Well, at some point development will settle. I understand that the current development is too fast.

Then a V1200 might become a new interesting target for demo coding.

This has always happened, otherwise we would still be stuck with OCS/512k demos, right?


Nicolas Sipieter
(Needs Verification)
Posts 115/ 1
13 Jul 2017 17:30


apparently some of you people commenting here,
  didn't understand the part where you could just code like you always did,
  be it for 030, 040 or 060, using rtg or custom chips like you always did,
  do not change a thing it's ok too.
 
  classic amiga programs will run fine on the apollo core.
  so just ignore the new features if they, somehow, scare you.
 
  and, compared to other cpu, apollo core is getting updates, that's true.
  but each new update brings more compatibility and new features also.
  it's not like the usual 68k asm instructions are getting deleted or changed every new update.
 
  the apollo-core is not a moving target.
  some seems to think it's difficult to code for it because the api/instruction set etc would be 'still unfinished' and getting remodeled all the time. that is not the case.
  just code for amiga as you always did and it will be fine.
 
  the changes are happening on new features, or under the hood for the classic features. but for coders it's transparent. it's just business as usual, of course.
   
  soft-fpu for now, hard fpu for later..rome wasn't built in one day.
  i don't understand why you're all nitpicking over nothing.


Manuel Jesus

Posts 155
13 Jul 2017 21:10


Progress my friends.... TV paint 3.6, a FPU only paint app, one of the POWER APPS on Amiga now runs on Vampire thanks to the work on the FPU!
 
EXTERNAL LINK


Michael Nurney

Posts 283
13 Jul 2017 21:13


the link is dead....


Vojin Vidanovic

Posts 770
13 Jul 2017 21:35


Manuel Jesus wrote:

Progress my friends.... TV paint 3.6, a FPU only paint app, one of the POWER APPS on Amiga now runs on Vampire thanks to the work on the FPU!

Glad about it. Will softFPU be a downloadable software patch ("app") or it will be in Kickstart/Core Update, and switchable ON/OFF somehow?


Simo Koivukoski
(Apollo Team Member)
Posts 601
13 Jul 2017 22:04


Here is an ideal example of SoftFPU that can run this demo which require FPU in an Amiga.

EXTERNAL LINK


John William

Posts 563
13 Jul 2017 22:35


Simo Koivukoski wrote:

  Here is an ideal example of SoftFPU that can run this demo which require FPU in an Amiga.
 
 
 
  EXTERNAL LINK 

 
  So after seeing that video are everyone happy now? Are we done bitchin about FPU? Can we please stop complaining and be happy for ones? Can we focus on improving the community and not whining and stomping our feet?

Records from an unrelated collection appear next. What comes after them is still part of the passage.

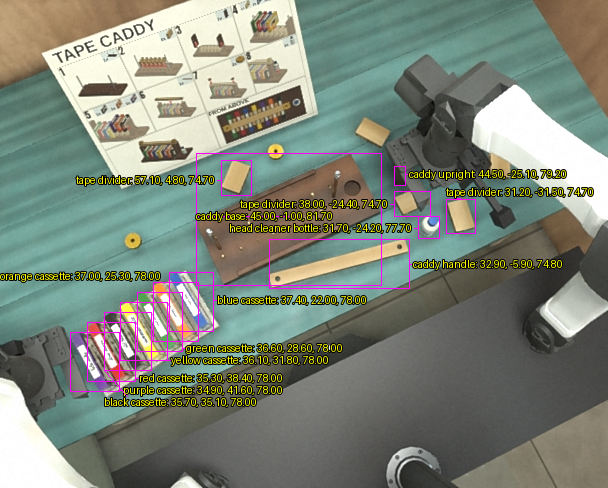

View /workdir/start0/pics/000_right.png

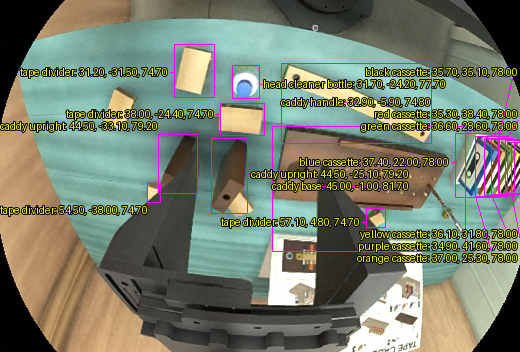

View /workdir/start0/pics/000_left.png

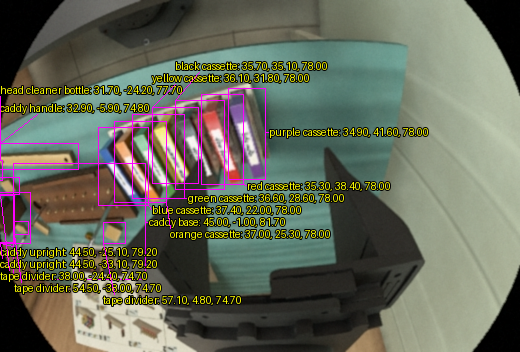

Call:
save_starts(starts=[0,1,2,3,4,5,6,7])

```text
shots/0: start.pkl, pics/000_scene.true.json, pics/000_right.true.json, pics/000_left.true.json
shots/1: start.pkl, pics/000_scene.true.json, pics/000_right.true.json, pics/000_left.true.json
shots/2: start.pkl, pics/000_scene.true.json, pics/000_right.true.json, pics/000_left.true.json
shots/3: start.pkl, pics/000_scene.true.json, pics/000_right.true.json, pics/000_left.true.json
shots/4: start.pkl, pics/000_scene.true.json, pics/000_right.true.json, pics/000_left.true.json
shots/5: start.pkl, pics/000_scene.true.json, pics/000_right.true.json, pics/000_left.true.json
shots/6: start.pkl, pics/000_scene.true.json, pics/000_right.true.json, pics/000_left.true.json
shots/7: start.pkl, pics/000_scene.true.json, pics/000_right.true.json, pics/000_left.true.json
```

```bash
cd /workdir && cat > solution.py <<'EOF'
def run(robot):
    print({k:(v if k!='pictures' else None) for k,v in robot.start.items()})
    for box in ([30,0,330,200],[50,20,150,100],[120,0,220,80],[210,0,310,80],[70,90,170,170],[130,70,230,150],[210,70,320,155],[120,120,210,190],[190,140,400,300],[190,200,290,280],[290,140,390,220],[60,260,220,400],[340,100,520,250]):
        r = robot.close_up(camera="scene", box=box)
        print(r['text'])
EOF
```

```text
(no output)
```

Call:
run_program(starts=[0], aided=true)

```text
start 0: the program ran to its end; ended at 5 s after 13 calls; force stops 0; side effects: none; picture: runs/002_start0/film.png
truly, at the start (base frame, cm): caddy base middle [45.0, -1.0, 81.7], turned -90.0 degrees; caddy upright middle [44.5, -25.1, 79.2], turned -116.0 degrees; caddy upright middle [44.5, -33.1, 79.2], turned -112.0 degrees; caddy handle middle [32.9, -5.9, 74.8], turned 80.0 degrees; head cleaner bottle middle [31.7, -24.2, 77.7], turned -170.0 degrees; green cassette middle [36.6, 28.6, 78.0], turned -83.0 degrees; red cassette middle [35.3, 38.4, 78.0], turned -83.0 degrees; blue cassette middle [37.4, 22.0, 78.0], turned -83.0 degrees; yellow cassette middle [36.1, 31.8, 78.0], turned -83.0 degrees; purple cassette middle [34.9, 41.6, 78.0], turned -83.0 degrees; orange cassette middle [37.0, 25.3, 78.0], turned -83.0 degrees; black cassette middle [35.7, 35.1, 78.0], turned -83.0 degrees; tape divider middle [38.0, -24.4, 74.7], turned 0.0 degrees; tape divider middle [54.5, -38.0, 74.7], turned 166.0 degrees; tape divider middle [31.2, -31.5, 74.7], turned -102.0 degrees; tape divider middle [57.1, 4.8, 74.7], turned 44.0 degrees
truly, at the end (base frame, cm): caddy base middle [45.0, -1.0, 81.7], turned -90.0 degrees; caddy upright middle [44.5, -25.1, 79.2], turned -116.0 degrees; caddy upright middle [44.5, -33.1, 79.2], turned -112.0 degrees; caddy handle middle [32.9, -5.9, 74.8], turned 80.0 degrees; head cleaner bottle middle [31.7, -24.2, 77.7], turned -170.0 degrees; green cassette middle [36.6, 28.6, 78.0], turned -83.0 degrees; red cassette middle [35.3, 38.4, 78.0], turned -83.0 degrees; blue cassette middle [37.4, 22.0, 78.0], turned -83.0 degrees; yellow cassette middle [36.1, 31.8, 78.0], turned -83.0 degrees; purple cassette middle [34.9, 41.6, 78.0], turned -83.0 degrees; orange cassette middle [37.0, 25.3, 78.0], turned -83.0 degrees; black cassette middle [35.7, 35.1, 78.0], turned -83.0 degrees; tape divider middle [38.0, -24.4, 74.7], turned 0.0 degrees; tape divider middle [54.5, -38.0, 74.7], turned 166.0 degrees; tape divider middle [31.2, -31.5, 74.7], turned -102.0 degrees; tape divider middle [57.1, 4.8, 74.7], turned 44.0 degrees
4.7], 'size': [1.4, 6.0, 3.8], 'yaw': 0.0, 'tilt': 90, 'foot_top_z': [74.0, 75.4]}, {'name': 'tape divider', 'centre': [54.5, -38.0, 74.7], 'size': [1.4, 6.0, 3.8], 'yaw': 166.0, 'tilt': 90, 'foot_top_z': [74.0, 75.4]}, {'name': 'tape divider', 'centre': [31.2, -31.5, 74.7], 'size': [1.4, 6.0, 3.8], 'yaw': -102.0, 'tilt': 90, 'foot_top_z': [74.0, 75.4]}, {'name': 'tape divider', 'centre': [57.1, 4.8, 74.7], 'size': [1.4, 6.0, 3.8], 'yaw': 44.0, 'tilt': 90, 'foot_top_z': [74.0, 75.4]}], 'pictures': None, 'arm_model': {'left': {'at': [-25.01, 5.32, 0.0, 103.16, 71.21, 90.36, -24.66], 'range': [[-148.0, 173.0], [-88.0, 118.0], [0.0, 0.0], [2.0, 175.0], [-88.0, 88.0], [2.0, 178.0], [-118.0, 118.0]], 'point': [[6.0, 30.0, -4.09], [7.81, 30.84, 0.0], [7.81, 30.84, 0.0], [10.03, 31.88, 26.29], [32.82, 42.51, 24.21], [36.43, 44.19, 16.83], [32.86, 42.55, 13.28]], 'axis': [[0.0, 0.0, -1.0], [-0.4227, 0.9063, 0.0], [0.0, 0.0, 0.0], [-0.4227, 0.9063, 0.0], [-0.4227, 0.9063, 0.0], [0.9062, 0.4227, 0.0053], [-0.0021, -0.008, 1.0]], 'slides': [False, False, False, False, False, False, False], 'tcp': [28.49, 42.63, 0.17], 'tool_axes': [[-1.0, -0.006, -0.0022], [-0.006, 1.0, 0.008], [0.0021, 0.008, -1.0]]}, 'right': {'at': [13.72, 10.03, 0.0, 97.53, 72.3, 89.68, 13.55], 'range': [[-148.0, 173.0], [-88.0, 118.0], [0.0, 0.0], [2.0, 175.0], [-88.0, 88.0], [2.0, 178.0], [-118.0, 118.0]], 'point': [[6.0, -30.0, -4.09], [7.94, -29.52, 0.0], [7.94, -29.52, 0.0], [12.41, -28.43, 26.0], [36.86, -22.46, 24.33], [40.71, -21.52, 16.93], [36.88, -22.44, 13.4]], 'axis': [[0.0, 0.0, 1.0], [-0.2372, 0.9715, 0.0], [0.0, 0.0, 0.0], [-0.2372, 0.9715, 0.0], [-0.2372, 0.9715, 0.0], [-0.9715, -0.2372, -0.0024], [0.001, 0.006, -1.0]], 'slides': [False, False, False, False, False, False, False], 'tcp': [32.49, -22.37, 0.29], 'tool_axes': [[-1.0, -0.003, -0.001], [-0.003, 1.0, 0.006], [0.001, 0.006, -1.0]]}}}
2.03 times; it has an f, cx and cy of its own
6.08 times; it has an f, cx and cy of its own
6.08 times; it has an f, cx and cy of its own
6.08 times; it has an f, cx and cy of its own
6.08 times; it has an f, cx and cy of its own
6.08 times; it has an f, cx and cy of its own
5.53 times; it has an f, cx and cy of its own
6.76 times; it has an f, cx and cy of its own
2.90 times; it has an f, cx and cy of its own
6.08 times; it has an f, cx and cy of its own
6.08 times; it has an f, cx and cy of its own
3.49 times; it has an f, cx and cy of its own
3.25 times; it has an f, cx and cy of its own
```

I swear if I was Gunnar von Boehn I would start blocking every complainer and troller right now. But I am not him. So..enough complaining, please!


Djole Djole

Posts 35
13 Jul 2017 23:18


nicolas sipieter wrote:

apparently some of you people commenting here,
  didn't understand the part where you could just code like you always did,
  be it for 030, 040 or 060, using rtg or custom chips like you always did,
  do not change a thing it's ok too.
 
  classic amiga programs will run fine on the apollo core.
  so just ignore the new features if they, somehow, scare you.
 
  and, compared to other cpu, apollo core is getting updates, that's true.
  but each new update brings more compatibility and new features also.
  it's not like the usual 68k asm instructions are getting deleted or changed every new update.
 
  the apollo-core is not a moving target.
  some seems to think it's difficult to code for it because the api/instruction set etc would be 'still unfinished' and getting remodeled all the time. that is not the case.
  just code for amiga as you always did and it will be fine.
 
  the changes are happening on new features, or under the hood for the classic features. but for coders it's transparent. it's just business as usual, of course.
   
  soft-fpu for now, hard fpu for later..rome wasn't built in one day.
  i don't understand why you're all nitpicking over nothing.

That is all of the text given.